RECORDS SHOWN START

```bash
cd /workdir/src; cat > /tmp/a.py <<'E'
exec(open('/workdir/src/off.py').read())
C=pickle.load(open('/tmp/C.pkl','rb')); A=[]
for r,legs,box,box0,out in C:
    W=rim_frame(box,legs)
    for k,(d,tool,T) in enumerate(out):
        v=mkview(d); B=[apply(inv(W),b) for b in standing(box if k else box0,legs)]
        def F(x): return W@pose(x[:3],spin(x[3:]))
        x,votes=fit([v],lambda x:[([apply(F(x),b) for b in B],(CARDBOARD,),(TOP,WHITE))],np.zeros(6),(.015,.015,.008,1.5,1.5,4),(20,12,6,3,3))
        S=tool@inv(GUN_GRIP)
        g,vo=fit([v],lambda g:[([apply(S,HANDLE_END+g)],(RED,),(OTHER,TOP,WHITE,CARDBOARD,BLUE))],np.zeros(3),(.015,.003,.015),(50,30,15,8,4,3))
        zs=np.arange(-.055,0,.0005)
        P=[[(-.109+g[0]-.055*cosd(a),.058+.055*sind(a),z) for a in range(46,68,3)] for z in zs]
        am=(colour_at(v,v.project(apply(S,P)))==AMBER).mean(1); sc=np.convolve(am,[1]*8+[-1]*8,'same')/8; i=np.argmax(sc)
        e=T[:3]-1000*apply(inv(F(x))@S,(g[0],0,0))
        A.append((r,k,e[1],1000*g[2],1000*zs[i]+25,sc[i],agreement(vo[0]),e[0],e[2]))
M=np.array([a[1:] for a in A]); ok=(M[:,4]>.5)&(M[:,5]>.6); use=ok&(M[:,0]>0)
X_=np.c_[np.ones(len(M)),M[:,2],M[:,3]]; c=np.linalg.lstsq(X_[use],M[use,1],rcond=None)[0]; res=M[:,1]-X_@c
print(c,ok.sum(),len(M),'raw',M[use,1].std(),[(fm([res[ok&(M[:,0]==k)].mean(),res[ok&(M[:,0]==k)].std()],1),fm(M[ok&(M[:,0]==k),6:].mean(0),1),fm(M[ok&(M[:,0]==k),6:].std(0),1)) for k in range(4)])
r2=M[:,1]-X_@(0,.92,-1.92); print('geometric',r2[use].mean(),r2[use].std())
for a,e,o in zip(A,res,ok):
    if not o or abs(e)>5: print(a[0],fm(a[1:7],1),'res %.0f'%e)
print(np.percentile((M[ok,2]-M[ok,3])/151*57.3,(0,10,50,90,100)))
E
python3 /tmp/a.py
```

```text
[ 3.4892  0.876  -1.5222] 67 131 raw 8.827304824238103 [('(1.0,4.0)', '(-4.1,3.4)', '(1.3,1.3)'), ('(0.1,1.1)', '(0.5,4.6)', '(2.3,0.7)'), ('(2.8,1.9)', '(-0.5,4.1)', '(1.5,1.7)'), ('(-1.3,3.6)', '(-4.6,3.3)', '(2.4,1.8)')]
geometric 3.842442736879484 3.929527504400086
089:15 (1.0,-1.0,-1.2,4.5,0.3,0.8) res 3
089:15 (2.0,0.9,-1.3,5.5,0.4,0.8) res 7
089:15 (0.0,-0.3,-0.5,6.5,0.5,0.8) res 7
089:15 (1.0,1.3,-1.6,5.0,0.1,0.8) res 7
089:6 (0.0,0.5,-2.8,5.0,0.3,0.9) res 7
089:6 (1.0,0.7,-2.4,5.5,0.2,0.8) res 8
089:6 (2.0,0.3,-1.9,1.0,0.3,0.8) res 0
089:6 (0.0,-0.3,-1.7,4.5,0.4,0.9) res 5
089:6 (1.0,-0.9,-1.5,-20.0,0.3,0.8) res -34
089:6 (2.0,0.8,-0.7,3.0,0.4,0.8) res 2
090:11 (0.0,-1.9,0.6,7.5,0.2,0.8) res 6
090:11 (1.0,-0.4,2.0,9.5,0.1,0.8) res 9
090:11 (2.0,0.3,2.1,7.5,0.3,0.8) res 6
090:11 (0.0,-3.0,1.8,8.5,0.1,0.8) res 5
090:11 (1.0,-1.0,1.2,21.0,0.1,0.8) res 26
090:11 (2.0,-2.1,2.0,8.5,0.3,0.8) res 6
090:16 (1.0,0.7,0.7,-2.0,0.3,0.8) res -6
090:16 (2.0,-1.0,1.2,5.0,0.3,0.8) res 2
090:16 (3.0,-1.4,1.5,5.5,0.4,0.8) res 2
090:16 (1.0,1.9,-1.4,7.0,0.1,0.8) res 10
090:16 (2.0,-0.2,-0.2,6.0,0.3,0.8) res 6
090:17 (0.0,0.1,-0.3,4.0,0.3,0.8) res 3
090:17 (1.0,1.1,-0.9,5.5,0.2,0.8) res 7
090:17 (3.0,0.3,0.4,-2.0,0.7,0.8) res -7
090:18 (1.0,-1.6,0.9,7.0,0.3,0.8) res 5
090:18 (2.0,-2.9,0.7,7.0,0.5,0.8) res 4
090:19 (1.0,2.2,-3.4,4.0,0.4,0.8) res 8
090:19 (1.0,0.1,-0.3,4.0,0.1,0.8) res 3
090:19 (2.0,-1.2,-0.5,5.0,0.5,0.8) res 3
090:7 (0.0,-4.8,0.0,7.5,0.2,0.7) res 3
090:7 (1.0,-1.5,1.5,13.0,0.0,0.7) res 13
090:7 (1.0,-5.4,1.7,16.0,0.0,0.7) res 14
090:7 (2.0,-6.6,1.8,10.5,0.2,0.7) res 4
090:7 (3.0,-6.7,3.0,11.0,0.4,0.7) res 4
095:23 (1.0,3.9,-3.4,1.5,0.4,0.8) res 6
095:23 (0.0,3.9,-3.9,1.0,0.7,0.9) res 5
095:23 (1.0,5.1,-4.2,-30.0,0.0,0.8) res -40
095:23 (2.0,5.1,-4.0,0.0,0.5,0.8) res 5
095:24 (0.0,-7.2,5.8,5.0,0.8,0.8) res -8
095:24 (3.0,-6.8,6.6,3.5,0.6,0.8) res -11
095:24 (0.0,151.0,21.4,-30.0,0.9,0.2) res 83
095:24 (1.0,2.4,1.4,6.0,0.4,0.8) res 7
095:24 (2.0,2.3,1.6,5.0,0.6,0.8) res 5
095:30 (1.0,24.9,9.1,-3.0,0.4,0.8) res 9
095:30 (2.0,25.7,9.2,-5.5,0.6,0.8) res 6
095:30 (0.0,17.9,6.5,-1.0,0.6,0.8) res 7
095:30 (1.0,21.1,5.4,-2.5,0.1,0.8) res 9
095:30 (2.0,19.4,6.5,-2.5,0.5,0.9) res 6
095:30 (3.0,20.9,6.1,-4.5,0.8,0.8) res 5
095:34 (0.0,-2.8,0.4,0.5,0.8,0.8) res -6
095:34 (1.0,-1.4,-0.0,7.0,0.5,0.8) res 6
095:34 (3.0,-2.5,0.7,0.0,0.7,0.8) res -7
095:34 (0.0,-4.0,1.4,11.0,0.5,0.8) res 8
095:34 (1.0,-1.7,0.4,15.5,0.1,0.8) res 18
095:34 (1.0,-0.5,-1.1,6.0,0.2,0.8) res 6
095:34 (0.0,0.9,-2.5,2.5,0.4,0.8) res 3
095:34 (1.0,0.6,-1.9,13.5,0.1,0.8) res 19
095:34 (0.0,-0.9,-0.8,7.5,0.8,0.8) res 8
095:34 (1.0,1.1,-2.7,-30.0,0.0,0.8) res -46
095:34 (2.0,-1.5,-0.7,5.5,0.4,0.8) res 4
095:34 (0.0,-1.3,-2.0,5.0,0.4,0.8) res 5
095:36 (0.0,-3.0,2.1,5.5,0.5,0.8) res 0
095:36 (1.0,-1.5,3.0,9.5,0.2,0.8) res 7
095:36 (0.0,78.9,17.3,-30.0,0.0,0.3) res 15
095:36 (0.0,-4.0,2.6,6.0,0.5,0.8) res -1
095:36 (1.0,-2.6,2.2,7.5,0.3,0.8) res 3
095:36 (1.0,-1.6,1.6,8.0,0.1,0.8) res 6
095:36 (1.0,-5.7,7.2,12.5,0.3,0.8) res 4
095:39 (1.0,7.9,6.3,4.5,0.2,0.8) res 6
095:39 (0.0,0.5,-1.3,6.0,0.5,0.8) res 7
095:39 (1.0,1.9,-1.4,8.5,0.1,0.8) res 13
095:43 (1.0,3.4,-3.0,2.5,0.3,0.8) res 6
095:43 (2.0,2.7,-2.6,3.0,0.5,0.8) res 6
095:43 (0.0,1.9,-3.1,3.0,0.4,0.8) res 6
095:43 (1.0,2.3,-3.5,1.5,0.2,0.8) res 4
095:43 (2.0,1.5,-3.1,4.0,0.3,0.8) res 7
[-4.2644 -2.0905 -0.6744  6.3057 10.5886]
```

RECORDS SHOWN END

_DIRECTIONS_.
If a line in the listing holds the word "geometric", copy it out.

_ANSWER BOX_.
r2=M[:,1]-X_@(0,.92,-1.92); print('geometric',r2[use].mean(),r2[use].std())
geometric 3.842442736879484 3.929527504400086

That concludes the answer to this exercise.